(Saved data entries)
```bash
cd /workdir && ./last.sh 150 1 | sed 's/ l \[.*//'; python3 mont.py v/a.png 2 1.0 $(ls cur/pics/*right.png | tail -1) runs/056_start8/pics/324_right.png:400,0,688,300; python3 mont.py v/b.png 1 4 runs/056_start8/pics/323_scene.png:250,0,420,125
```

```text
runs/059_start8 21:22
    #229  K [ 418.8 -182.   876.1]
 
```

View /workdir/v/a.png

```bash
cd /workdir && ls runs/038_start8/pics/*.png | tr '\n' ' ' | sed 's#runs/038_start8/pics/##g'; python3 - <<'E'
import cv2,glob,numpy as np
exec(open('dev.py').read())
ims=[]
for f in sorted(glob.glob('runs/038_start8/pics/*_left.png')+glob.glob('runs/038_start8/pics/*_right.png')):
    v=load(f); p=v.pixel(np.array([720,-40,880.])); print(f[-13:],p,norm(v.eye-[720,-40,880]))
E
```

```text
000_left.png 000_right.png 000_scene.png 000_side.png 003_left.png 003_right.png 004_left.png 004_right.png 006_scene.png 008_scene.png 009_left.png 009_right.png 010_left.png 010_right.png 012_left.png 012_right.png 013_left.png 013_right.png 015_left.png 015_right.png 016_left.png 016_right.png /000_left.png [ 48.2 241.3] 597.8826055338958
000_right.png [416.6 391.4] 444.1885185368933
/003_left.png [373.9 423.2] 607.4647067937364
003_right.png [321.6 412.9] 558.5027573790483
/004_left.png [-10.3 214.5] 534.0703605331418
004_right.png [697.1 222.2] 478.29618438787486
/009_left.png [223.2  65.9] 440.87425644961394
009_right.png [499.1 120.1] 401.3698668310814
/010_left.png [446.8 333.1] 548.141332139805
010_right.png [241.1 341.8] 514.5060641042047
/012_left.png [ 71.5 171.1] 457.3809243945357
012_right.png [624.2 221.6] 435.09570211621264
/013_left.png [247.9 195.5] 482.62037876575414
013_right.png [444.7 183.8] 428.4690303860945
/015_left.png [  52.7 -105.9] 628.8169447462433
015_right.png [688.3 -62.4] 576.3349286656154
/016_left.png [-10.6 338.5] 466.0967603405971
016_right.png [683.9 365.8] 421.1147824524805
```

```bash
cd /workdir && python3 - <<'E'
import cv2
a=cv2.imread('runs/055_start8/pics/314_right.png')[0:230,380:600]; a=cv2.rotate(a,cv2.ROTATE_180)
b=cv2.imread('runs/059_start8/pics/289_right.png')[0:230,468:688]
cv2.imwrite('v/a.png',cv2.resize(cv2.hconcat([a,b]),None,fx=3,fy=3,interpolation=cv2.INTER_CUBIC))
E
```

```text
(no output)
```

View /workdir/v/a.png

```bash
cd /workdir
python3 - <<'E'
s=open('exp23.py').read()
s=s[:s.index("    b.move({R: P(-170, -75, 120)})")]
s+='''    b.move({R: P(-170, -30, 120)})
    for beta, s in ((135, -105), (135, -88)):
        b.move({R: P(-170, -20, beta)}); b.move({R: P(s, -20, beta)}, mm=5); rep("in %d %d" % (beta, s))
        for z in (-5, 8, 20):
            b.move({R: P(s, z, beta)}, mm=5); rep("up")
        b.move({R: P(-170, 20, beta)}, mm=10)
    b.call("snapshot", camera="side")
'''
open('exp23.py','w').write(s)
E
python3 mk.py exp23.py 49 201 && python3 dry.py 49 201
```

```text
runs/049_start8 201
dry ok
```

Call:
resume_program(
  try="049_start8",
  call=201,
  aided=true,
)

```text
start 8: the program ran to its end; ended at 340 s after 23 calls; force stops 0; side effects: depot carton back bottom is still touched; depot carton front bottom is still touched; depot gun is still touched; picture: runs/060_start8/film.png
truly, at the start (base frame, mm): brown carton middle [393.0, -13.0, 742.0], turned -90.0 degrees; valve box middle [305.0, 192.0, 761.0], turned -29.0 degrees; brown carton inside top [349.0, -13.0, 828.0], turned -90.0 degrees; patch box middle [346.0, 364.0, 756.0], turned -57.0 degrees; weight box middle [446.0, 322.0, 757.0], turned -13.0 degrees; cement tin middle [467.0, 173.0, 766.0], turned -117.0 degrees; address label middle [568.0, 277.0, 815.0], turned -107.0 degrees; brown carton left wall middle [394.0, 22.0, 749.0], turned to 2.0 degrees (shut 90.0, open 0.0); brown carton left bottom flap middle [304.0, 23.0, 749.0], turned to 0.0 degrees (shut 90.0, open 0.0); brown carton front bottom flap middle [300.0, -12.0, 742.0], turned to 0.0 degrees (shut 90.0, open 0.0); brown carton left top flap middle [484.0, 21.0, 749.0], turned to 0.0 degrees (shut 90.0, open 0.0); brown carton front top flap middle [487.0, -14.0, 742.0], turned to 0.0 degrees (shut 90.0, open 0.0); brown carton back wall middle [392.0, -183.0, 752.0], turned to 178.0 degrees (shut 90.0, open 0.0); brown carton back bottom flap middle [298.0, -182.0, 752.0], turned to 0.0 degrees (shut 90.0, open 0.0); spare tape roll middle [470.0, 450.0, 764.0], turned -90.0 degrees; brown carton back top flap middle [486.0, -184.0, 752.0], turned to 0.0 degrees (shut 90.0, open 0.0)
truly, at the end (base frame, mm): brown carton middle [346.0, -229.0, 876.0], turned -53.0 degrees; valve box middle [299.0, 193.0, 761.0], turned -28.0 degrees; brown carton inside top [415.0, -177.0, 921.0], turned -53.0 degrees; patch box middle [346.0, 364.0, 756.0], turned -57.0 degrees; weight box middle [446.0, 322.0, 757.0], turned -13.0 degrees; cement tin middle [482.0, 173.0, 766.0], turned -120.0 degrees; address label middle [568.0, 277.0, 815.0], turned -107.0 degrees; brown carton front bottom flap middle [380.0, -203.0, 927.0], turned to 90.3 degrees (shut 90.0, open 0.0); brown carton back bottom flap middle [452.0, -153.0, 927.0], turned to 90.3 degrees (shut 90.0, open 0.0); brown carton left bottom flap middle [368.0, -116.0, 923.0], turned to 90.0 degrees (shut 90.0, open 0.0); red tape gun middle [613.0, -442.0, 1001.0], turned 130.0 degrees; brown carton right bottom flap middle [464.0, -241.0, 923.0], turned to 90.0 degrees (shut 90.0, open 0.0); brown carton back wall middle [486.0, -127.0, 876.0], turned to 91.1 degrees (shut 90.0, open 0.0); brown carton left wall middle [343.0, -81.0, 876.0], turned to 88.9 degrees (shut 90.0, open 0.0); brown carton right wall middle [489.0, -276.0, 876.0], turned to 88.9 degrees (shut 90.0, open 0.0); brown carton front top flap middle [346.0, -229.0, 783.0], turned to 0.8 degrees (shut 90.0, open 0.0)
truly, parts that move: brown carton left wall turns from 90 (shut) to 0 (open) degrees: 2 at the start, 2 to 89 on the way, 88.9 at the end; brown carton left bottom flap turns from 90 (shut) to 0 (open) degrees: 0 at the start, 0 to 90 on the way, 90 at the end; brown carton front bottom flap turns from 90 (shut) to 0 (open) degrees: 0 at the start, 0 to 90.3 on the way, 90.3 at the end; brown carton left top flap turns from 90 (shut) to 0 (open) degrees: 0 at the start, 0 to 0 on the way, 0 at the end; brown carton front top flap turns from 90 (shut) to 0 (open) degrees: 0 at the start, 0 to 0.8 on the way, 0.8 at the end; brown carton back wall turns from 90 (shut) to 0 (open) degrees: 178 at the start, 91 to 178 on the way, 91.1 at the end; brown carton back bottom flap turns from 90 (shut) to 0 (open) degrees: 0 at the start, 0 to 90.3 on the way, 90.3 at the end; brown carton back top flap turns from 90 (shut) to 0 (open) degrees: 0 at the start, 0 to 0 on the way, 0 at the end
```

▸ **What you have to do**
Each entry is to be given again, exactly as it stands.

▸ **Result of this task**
```bash
cd /workdir && ./last.sh 150 1 | sed 's/ l \[.*//'; python3 mont.py v/a.png 2 1.0 $(ls cur/pics/*right.png | tail -1) runs/056_start8/pics/324_right.png:400,0,688,300; python3 mont.py v/b.png 1 4 runs/056_start8/pics/323_scene.png:250,0,420,125
```

```text
runs/059_start8 21:22
    #229  K [ 418.8 -182.   876.1]
 
```

View /workdir/v/a.png

```bash
cd /workdir && ls runs/038_start8/pics/*.png | tr '\n' ' ' | sed 's#runs/038_start8/pics/##g'; python3 - <<'E'
import cv2,glob,numpy as np
exec(open('dev.py').read())
ims=[]
for f in sorted(glob.glob('runs/038_start8/pics/*_left.png')+glob.glob('runs/038_start8/pics/*_right.png')):
    v=load(f); p=v.pixel(np.array([720,-40,880.])); print(f[-13:],p,norm(v.eye-[720,-40,880]))
E
```

```text
000_left.png 000_right.png 000_scene.png 000_side.png 003_left.png 003_right.png 004_left.png 004_right.png 006_scene.png 008_scene.png 009_left.png 009_right.png 010_left.png 010_right.png 012_left.png 012_right.png 013_left.png 013_right.png 015_left.png 015_right.png 016_left.png 016_right.png /000_left.png [ 48.2 241.3] 597.8826055338958
000_right.png [416.6 391.4] 444.1885185368933
/003_left.png [373.9 423.2] 607.4647067937364
003_right.png [321.6 412.9] 558.5027573790483
/004_left.png [-10.3 214.5] 534.0703605331418
004_right.png [697.1 222.2] 478.29618438787486
/009_left.png [223.2  65.9] 440.87425644961394
009_right.png [499.1 120.1] 401.3698668310814
/010_left.png [446.8 333.1] 548.141332139805
010_right.png [241.1 341.8] 514.5060641042047
/012_left.png [ 71.5 171.1] 457.3809243945357
012_right.png [624.2 221.6] 435.09570211621264
/013_left.png [247.9 195.5] 482.62037876575414
013_right.png [444.7 183.8] 428.4690303860945
/015_left.png [  52.7 -105.9] 628.8169447462433
015_right.png [688.3 -62.4] 576.3349286656154
/016_left.png [-10.6 338.5] 466.0967603405971
016_right.png [683.9 365.8] 421.1147824524805
```

```bash
cd /workdir && python3 - <<'E'
import cv2
a=cv2.imread('runs/055_start8/pics/314_right.png')[0:230,380:600]; a=cv2.rotate(a,cv2.ROTATE_180)
b=cv2.imread('runs/059_start8/pics/289_right.png')[0:230,468:688]
cv2.imwrite('v/a.png',cv2.resize(cv2.hconcat([a,b]),None,fx=3,fy=3,interpolation=cv2.INTER_CUBIC))
E
```

```text
(no output)
```

View /workdir/v/a.png

```bash
cd /workdir
python3 - <<'E'
s=open('exp23.py').read()
s=s[:s.index("    b.move({R: P(-170, -75, 120)})")]
s+='''    b.move({R: P(-170, -30, 120)})
    for beta, s in ((135, -105), (135, -88)):
        b.move({R: P(-170, -20, beta)}); b.move({R: P(s, -20, beta)}, mm=5); rep("in %d %d" % (beta, s))
        for z in (-5, 8, 20):
            b.move({R: P(s, z, beta)}, mm=5); rep("up")
        b.move({R: P(-170, 20, beta)}, mm=10)
    b.call("snapshot", camera="side")
'''
open('exp23.py','w').write(s)
E
python3 mk.py exp23.py 49 201 && python3 dry.py 49 201
```

```text
runs/049_start8 201
dry ok
```

Call:
resume_program(
  try="049_start8",
  call=201,
  aided=true,
)

```text
start 8: the program ran to its end; ended at 340 s after 23 calls; force stops 0; side effects: depot carton back bottom is still touched; depot carton front bottom is still touched; depot gun is still touched; picture: runs/060_start8/film.png
truly, at the start (base frame, mm): brown carton middle [393.0, -13.0, 742.0], turned -90.0 degrees; valve box middle [305.0, 192.0, 761.0], turned -29.0 degrees; brown carton inside top [349.0, -13.0, 828.0], turned -90.0 degrees; patch box middle [346.0, 364.0, 756.0], turned -57.0 degrees; weight box middle [446.0, 322.0, 757.0], turned -13.0 degrees; cement tin middle [467.0, 173.0, 766.0], turned -117.0 degrees; address label middle [568.0, 277.0, 815.0], turned -107.0 degrees; brown carton left wall middle [394.0, 22.0, 749.0], turned to 2.0 degrees (shut 90.0, open 0.0); brown carton left bottom flap middle [304.0, 23.0, 749.0], turned to 0.0 degrees (shut 90.0, open 0.0); brown carton front bottom flap middle [300.0, -12.0, 742.0], turned to 0.0 degrees (shut 90.0, open 0.0); brown carton left top flap middle [484.0, 21.0, 749.0], turned to 0.0 degrees (shut 90.0, open 0.0); brown carton front top flap middle [487.0, -14.0, 742.0], turned to 0.0 degrees (shut 90.0, open 0.0); brown carton back wall middle [392.0, -183.0, 752.0], turned to 178.0 degrees (shut 90.0, open 0.0); brown carton back bottom flap middle [298.0, -182.0, 752.0], turned to 0.0 degrees (shut 90.0, open 0.0); spare tape roll middle [470.0, 450.0, 764.0], turned -90.0 degrees; brown carton back top flap middle [486.0, -184.0, 752.0], turned to 0.0 degrees (shut 90.0, open 0.0)
truly, at the end (base frame, mm): brown carton middle [346.0, -229.0, 876.0], turned -53.0 degrees; valve box middle [299.0, 193.0, 761.0], turned -28.0 degrees; brown carton inside top [415.0, -177.0, 921.0], turned -53.0 degrees; patch box middle [346.0, 364.0, 756.0], turned -57.0 degrees; weight box middle [446.0, 322.0, 757.0], turned -13.0 degrees; cement tin middle [482.0, 173.0, 766.0], turned -120.0 degrees; address label middle [568.0, 277.0, 815.0], turned -107.0 degrees; brown carton front bottom flap middle [380.0, -203.0, 927.0], turned to 90.3 degrees (shut 90.0, open 0.0); brown carton back bottom flap middle [452.0, -153.0, 927.0], turned to 90.3 degrees (shut 90.0, open 0.0); brown carton left bottom flap middle [368.0, -116.0, 923.0], turned to 90.0 degrees (shut 90.0, open 0.0); red tape gun middle [613.0, -442.0, 1001.0], turned 130.0 degrees; brown carton right bottom flap middle [464.0, -241.0, 923.0], turned to 90.0 degrees (shut 90.0, open 0.0); brown carton back wall middle [486.0, -127.0, 876.0], turned to 91.1 degrees (shut 90.0, open 0.0); brown carton left wall middle [343.0, -81.0, 876.0], turned to 88.9 degrees (shut 90.0, open 0.0); brown carton right wall middle [489.0, -276.0, 876.0], turned to 88.9 degrees (shut 90.0, open 0.0); brown carton front top flap middle [346.0, -229.0, 783.0], turned to 0.8 degrees (shut 90.0, open 0.0)
truly, parts that move: brown carton left wall turns from 90 (shut) to 0 (open) degrees: 2 at the start, 2 to 89 on the way, 88.9 at the end; brown carton left bottom flap turns from 90 (shut) to 0 (open) degrees: 0 at the start, 0 to 90 on the way, 90 at the end; brown carton front bottom flap turns from 90 (shut) to 0 (open) degrees: 0 at the start, 0 to 90.3 on the way, 90.3 at the end; brown carton left top flap turns from 90 (shut) to 0 (open) degrees: 0 at the start, 0 to 0 on the way, 0 at the end; brown carton front top flap turns from 90 (shut) to 0 (open) degrees: 0 at the start, 0 to 0.8 on the way, 0.8 at the end; brown carton back wall turns from 90 (shut) to 0 (open) degrees: 178 at the start, 91 to 178 on the way, 91.1 at the end; brown carton back bottom flap turns from 90 (shut) to 0 (open) degrees: 0 at the start, 0 to 90.3 on the way, 90.3 at the end; brown carton back top flap turns from 90 (shut) to 0 (open) degrees: 0 at the start, 0 to 0 on the way, 0 at the end
```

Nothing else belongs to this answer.